Deceitful (Rules of Deception 1)
Page 15
I stopped in front of Alec’s door. Soft music played behind it.
I raised my hand to knock, the white of the door blurring before my eyes. Did the real Kate knock or would she just barge in? I’d never paid much attention to the way she acted around Alec because the sight of them together made me feel sick.
It wasn’t fair; she didn’t even accept him the way he was. She didn’t like the same movies, didn’t like the way he dressed, didn’t understand how it was to grow up without loving parents the way Alec and I did.
The door swung open and Alec stood in the open space, surprise spreading across his face. I took a step back, almost falling over my too-long legs. “I thought I heard someone out here.”
I stared at him, unable to move, though every fiber in my body screamed at me to run.
“Isn’t it time for your swim?”
“Swim?”
Alec’s brows furrowed. “Are you all right?”
I nodded. “Yes, sorry. I’m just a bit out of it today.”
His eyes made me nervous. Could he see right through me?
But he took a step back so I could enter.
My legs shook as I walked past him into his room. I’d never been in here before, not for lack of trying, though. Alec had always insisted we meet in the common area. Because he was an agent and not just a recruit, he didn’t have a roommate. There was nobody to interrupt us. The bed came into my view and heat flooded my body, considering the possibilities.
“Kate?” Alec’s hand on my shoulder made me jump. He turned me around to face him and my eyes were immediately drawn to his lips, and the way his hair was mussed like he’d run his hand through it. Not to mention that his shirt clung to his sixpack in the most distracting way.
“I . . . I,” I trailed off, not sure what to say. I needed to get out of here. This didn’t feel right. I didn’t want to be the person who made Alec a cheater. If I died without ever being kissed by Alec, then so be it. But was he even cheating if he didn’t know I wasn’t Kate?
“Are you still angry with me?”
Angry? Did they have a fight?
I hesitated for a beat longer than I should have. His expression turned puzzled.
I was giving myself away. If I acted this confused as Madison, I’d ruin the mission. If I couldn’t even pretend to be Kate—who I knew—how was I supposed to impersonate a girl I’d never actually met?
“Are you sure you’re all right? You seem strange.”
I took a step back, the urge to flee stronger than ever, and a shudder went through me. Panicked, I tried to suppress the sensation but the rippling only grew stronger.
Alec froze, his eyes growing wide. “Tess?” His shockHorror morphed into anger. “What the hell are you doing here?”
My hand rose to my hair and I snatched up a strand to inspect it. Auburn. I was so dead. Major would strangle me—if Alec didn’t do it first. He drew back as if my closeness burned him. I’d never seen him so furious.
“Tessa, answer me!”
“I . . . I can explain.”
Could I?
He folded his arms. “I can’t wait to hear it.”

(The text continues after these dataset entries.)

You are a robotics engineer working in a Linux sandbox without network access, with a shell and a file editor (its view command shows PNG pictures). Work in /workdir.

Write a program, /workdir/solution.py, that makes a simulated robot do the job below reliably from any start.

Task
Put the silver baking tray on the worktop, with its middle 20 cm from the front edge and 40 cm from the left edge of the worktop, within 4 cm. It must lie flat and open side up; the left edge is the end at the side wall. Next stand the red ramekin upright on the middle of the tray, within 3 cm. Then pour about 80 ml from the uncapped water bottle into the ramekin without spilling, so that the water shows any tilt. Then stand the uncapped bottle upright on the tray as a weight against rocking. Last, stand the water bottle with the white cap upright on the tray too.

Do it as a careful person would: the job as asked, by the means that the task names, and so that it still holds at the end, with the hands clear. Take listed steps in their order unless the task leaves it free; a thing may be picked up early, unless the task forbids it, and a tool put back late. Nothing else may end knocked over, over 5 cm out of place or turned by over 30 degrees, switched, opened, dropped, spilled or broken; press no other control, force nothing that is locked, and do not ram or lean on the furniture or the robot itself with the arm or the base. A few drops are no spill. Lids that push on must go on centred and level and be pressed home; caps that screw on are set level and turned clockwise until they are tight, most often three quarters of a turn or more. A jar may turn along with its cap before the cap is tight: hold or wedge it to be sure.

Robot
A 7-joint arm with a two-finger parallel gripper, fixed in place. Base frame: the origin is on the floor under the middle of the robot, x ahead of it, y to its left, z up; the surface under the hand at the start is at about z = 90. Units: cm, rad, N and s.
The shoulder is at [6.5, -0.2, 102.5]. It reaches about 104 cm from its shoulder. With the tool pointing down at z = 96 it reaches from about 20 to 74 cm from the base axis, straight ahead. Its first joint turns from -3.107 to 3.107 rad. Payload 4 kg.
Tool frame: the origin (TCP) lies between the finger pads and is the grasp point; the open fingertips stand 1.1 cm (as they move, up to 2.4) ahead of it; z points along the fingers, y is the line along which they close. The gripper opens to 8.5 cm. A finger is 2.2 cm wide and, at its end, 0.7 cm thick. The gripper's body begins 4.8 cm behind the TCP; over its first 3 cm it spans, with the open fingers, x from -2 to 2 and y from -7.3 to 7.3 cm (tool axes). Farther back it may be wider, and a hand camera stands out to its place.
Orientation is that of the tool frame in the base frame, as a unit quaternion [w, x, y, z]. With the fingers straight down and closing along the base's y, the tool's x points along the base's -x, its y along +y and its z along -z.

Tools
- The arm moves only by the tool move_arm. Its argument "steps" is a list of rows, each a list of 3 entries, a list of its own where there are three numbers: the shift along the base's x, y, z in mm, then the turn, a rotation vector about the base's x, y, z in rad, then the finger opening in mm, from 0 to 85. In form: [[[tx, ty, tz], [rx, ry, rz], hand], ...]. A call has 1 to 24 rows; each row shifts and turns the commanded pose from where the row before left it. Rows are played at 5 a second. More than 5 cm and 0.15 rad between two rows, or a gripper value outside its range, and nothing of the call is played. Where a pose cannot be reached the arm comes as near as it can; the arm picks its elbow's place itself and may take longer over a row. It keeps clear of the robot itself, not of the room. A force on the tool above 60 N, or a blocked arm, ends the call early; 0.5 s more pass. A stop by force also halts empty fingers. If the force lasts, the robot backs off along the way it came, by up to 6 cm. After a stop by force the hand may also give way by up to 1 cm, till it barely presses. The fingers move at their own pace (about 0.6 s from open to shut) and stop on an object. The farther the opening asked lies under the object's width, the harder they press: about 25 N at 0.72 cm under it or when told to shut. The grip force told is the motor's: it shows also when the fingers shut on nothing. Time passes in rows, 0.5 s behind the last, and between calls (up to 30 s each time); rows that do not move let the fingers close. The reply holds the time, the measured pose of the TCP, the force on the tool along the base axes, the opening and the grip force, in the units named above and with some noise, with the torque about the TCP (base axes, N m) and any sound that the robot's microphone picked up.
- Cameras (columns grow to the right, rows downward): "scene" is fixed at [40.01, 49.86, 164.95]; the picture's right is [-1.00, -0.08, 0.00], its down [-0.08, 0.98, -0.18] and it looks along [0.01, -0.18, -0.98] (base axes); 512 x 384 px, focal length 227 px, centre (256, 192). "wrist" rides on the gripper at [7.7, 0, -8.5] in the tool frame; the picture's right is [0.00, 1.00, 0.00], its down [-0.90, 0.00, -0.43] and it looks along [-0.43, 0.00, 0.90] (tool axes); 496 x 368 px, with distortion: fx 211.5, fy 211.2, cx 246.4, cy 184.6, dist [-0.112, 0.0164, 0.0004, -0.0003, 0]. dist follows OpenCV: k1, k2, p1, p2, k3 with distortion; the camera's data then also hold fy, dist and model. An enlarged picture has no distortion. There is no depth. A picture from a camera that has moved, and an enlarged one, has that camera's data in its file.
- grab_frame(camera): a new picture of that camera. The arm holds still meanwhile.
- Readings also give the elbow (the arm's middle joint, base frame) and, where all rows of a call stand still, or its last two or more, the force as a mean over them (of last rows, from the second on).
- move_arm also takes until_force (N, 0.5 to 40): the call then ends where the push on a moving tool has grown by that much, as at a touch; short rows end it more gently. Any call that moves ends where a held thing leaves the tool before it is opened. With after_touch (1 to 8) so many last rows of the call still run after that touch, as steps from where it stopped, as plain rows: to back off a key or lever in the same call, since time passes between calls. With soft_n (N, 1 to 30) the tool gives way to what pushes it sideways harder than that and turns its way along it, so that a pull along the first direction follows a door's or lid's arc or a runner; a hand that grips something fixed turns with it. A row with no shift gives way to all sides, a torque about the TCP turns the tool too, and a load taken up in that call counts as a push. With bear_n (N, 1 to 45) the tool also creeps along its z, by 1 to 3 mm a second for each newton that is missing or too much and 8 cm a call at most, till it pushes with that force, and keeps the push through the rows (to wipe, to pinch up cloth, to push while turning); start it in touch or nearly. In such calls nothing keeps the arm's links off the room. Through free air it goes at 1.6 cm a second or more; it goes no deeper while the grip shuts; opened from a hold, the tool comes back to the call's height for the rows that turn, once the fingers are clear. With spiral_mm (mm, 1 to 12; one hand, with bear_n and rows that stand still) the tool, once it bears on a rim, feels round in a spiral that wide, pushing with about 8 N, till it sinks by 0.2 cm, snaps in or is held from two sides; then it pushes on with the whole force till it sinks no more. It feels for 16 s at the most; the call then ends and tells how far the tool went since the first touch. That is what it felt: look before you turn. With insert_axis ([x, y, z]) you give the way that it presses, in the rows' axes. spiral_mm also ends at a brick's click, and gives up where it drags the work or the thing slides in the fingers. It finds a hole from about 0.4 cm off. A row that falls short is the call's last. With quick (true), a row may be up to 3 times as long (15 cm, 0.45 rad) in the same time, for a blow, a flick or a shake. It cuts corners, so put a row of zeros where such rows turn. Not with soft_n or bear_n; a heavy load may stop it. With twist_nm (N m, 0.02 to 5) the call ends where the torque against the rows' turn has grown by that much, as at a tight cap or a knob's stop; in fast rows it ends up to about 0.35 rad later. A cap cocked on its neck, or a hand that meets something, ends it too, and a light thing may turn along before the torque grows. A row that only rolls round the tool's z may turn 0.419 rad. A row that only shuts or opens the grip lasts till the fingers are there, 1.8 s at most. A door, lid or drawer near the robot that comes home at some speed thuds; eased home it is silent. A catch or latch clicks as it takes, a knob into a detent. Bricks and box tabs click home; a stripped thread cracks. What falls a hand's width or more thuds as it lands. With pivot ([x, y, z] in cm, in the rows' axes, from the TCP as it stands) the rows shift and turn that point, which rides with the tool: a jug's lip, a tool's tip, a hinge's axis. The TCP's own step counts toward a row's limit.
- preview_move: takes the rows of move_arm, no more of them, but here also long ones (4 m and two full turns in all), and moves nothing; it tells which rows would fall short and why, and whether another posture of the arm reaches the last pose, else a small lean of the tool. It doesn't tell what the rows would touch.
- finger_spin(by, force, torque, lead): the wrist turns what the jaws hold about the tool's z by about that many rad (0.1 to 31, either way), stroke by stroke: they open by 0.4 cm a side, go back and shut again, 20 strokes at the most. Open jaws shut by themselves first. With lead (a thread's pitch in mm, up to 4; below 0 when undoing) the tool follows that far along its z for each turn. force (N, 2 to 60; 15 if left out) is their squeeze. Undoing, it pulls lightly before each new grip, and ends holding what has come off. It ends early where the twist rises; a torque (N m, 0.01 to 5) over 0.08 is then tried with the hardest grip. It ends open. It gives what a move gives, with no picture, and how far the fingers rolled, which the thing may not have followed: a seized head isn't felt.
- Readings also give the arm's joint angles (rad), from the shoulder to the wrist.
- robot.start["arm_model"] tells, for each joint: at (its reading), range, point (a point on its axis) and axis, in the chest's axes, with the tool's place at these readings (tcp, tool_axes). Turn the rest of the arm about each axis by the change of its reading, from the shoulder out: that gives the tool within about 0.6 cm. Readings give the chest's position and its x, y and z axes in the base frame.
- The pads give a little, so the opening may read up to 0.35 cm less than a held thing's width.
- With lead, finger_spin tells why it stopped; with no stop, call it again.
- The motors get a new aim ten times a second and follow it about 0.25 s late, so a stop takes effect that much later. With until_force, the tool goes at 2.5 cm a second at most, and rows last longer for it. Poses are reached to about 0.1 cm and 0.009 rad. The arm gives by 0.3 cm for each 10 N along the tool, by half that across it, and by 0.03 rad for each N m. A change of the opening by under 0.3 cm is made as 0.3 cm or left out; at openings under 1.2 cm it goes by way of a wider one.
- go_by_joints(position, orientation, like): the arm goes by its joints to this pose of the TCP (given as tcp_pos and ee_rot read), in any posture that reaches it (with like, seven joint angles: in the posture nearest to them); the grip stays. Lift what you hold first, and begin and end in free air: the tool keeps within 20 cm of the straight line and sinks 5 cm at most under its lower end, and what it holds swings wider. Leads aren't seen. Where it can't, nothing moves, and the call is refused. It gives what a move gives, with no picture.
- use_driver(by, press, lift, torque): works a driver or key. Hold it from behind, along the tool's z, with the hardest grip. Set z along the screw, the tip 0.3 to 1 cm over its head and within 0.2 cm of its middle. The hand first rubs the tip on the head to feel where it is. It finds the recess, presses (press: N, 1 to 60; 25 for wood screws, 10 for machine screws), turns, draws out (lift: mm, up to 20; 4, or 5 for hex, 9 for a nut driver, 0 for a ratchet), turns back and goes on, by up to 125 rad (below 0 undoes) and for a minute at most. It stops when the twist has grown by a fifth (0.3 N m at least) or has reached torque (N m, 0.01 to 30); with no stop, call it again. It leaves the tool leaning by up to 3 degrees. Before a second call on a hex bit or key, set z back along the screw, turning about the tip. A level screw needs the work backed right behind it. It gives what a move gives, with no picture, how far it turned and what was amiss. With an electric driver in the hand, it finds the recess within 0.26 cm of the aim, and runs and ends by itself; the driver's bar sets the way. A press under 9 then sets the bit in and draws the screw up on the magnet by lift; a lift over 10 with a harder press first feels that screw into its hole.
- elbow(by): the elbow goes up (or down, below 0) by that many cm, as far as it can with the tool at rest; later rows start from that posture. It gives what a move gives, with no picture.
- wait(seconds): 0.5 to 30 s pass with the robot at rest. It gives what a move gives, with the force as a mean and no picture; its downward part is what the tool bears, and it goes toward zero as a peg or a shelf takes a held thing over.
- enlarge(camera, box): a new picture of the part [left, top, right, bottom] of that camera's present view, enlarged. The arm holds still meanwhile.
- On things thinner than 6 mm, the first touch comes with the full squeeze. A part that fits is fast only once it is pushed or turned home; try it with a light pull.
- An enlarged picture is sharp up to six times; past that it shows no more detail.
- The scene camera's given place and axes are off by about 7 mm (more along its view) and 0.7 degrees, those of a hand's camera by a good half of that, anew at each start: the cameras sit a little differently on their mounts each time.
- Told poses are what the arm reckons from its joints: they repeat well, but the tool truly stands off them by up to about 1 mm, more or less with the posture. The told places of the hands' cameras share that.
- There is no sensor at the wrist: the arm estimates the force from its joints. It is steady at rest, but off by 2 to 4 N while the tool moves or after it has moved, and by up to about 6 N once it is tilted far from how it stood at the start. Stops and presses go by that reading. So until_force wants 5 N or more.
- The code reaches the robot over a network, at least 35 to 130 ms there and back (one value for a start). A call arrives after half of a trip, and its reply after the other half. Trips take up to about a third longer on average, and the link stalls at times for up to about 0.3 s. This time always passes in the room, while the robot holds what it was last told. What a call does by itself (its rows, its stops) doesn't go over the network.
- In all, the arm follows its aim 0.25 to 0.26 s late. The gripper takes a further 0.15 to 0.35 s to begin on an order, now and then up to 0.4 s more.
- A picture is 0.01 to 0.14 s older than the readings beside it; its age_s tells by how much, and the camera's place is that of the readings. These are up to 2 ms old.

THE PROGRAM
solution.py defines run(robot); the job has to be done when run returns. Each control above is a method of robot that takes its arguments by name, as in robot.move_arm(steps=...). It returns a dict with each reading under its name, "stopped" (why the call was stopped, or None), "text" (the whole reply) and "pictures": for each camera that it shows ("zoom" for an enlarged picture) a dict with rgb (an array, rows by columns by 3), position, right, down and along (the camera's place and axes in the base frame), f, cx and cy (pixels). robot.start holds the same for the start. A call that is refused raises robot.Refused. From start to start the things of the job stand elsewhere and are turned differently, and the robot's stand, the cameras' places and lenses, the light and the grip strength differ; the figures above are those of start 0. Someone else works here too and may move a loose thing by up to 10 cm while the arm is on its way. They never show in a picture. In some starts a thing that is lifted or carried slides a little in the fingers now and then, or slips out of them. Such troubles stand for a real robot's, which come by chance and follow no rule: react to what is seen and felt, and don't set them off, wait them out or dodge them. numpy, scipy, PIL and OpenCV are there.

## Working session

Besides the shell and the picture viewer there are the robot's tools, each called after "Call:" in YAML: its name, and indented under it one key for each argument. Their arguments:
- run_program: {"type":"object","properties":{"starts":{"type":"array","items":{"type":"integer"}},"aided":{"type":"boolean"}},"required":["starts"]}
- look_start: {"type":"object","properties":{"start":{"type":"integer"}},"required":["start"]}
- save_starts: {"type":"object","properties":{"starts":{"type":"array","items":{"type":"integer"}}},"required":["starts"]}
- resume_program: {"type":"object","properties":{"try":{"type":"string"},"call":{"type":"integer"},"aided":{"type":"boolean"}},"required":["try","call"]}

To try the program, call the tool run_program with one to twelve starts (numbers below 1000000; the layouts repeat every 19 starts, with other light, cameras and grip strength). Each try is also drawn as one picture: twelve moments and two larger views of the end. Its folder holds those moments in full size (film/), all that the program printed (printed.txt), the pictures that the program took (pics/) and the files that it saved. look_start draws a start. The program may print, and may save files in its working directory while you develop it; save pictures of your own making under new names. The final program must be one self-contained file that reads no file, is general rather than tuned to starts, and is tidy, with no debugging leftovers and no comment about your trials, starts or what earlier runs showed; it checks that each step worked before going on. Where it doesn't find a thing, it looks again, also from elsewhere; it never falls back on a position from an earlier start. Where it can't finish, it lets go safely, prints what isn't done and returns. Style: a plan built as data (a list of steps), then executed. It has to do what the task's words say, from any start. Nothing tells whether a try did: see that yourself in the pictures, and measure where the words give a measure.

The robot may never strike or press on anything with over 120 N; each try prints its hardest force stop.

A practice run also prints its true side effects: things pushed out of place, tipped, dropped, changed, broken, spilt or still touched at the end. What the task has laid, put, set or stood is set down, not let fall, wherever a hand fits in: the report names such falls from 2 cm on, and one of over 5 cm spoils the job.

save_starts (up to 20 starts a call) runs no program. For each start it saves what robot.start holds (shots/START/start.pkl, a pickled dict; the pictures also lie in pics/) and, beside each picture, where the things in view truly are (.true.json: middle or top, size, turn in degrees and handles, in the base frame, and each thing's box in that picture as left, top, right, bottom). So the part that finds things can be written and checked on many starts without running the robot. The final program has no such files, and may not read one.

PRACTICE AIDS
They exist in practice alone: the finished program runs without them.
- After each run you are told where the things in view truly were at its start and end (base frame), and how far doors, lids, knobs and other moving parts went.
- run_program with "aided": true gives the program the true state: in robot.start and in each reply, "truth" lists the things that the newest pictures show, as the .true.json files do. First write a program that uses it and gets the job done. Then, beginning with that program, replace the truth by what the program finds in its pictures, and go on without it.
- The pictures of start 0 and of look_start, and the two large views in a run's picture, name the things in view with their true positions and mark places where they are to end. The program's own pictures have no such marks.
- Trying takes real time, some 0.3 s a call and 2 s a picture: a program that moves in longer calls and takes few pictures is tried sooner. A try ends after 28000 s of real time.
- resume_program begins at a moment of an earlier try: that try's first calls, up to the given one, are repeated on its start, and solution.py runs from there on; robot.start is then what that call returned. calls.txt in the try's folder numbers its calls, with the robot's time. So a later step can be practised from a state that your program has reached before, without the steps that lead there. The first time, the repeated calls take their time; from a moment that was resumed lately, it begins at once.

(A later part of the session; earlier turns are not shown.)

Cringing under the vehemence of his gaze, I opened my mouth, hoping the right words would find their way out. Explanation—I needed an explanation.
Just tell him the truth.
“It—” I scanned the room, taking in the white walls and clean surfaces, bar of decorations or personal items, except for the figurine of Freddy Krueger on the desk that I’d given him last Christmas because we loved to watch Nightmare on Elm Street together. Tell him you’re in love with him. I could feel the words rise into my mouth, but then my eyes landed on the framed photo of him and Kate on the nightstand. It was the only other personal touch in the room and the dose or reality I desperately needed.
I needed to stop hoping for something that would never happen. “It—it was for practice,” I blurted.
“Practice?”
Major would have roared, but Alec’s voice had become very quiet. If it wasn’t for the look in his eyes, I might have thought he was calm. But they were full of emotions I was too scared to understand. Alec had been my rock since my arrival in the agency. I didn’t want him to be angry with me. With anyone else, I could bear it but not with Alec.
I gripped the edge of the desk. It felt solid, unwavering—everything I was not. “Yes. I thought it would be a good test run to pretend to be someone else before I impersonate Madison.”
Doubt flickered across his face. His stance loosened. “That’s all?”
I nodded and glanced at the Freddy Kruger figurine on the desk. This had to mean something, but maybe not what my stupid heart wanted.